I’ve seen some of these acts as shows where one artist does a whole set — Gilberto Gil’s and Zeca Pagodinho’s for example — that are funny (in Pagodinho’s case), moving and great-sounding. Sometimes the forced abandonment of full-on production and duplication of the recorded instrumentation lets the essence of some songs be better heard. Sometimes some artists' songs sound even better stripped bare, but for some of the more standard pop artists, it’s more like they simply don’t have any clothes on.
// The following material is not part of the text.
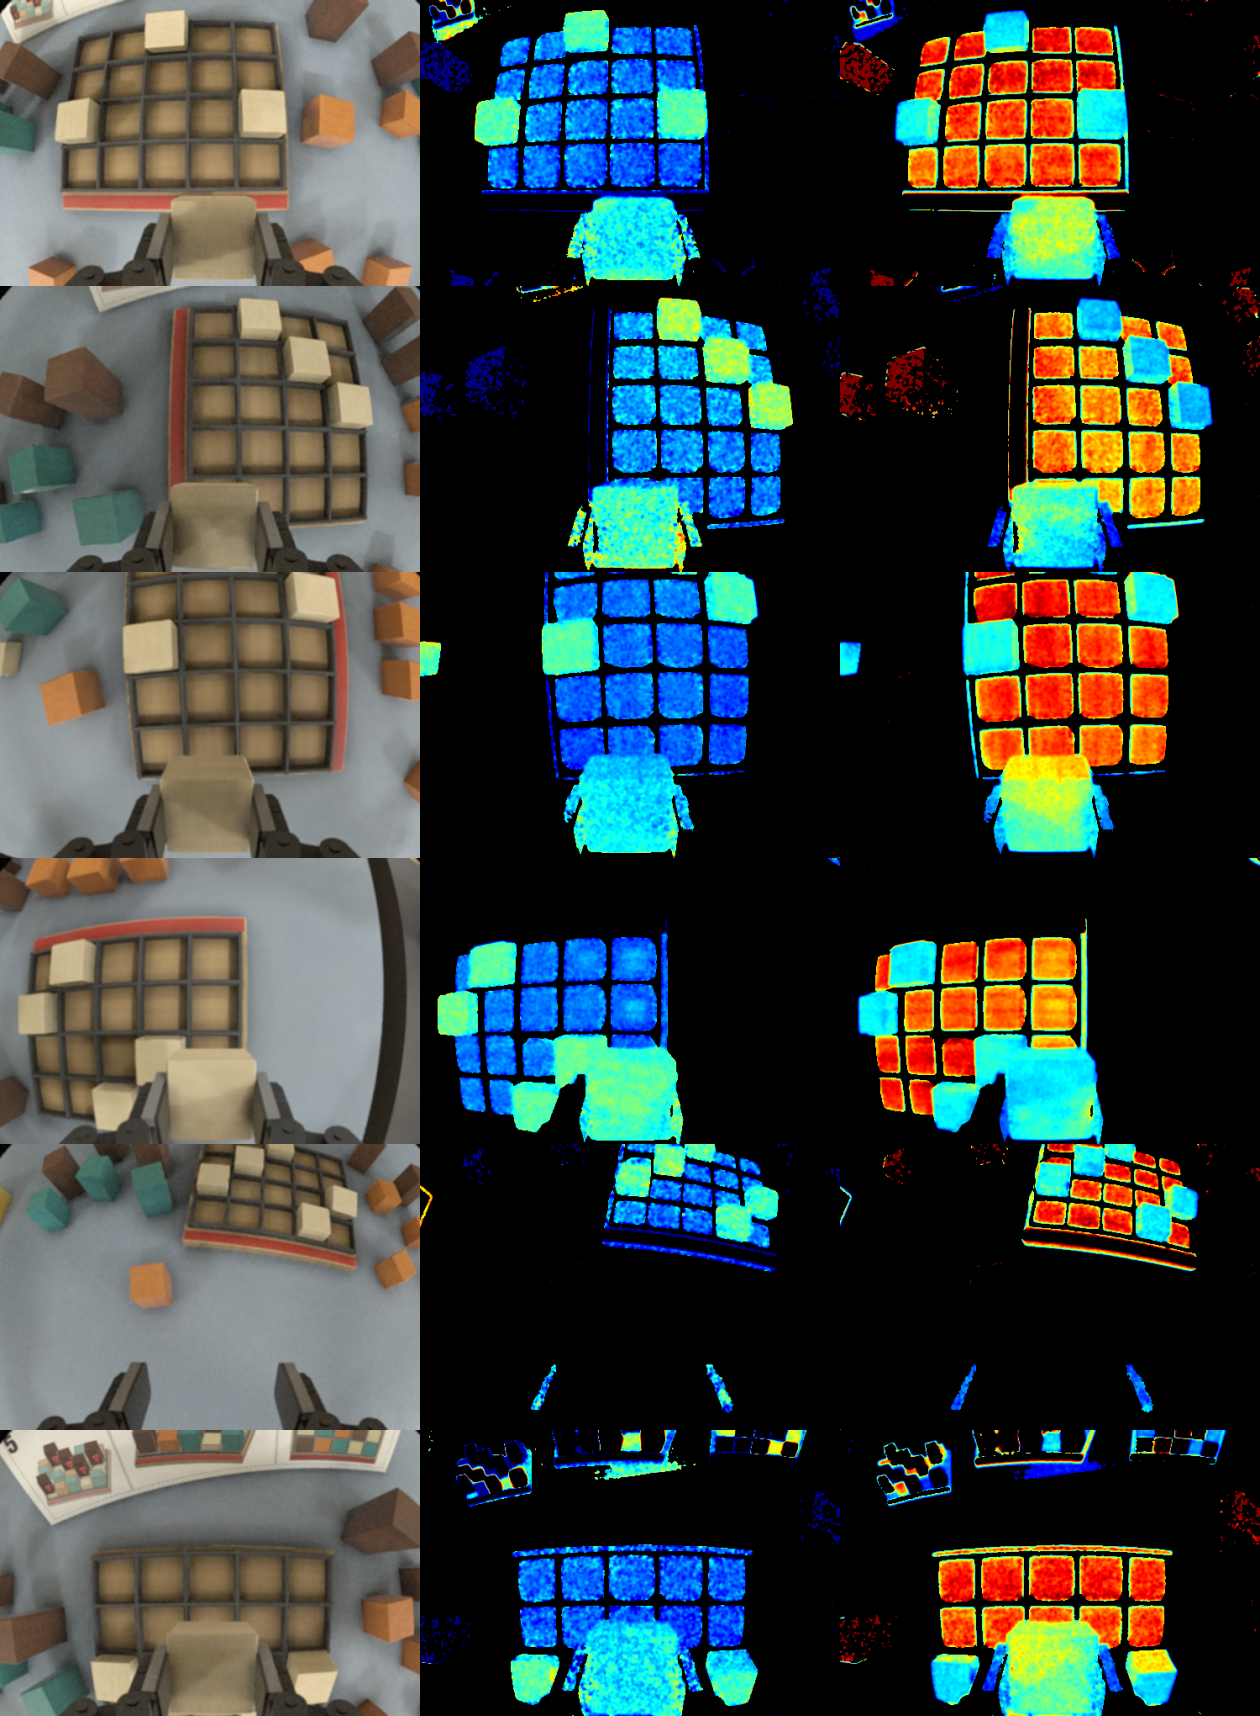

The owners of our pousada tell us that there is a lovely small terreiro (Candomblé temple) in a small town located inland. They all come out for the February 2nd water offerings to Yemanja — when drums accompany boatloads of adherents out into the sea where offerings are placed into the sea for that Goddess. There are often folks going into trance states as well.
A couple of weeks ago an archeological discovery was made between that village and an extremely isolated one on the southern end of the island. There had been interminably slow and incremental progress on putting in a fresh water pipe to that distant town when the diggers hit a large ceramic urn that contained a skeleton. The urn was broken, but not too badly. The owner of our pousada saw it and realized it was probably of archeaological value — and was possibly pre-Tupi (the tribal group that controlled most of the Brazilian coast when the Portuguese arrived). It was too substantial, he reasoned, for the Tupi, who kept small villages and didn’t accumulate stuff.
He put the pieces together and went off in search of professional help, which I can’t imagine would be anywhere local. Sadly, by the time he got back to the site the digging had continued and both the urn and its contents had disappeared.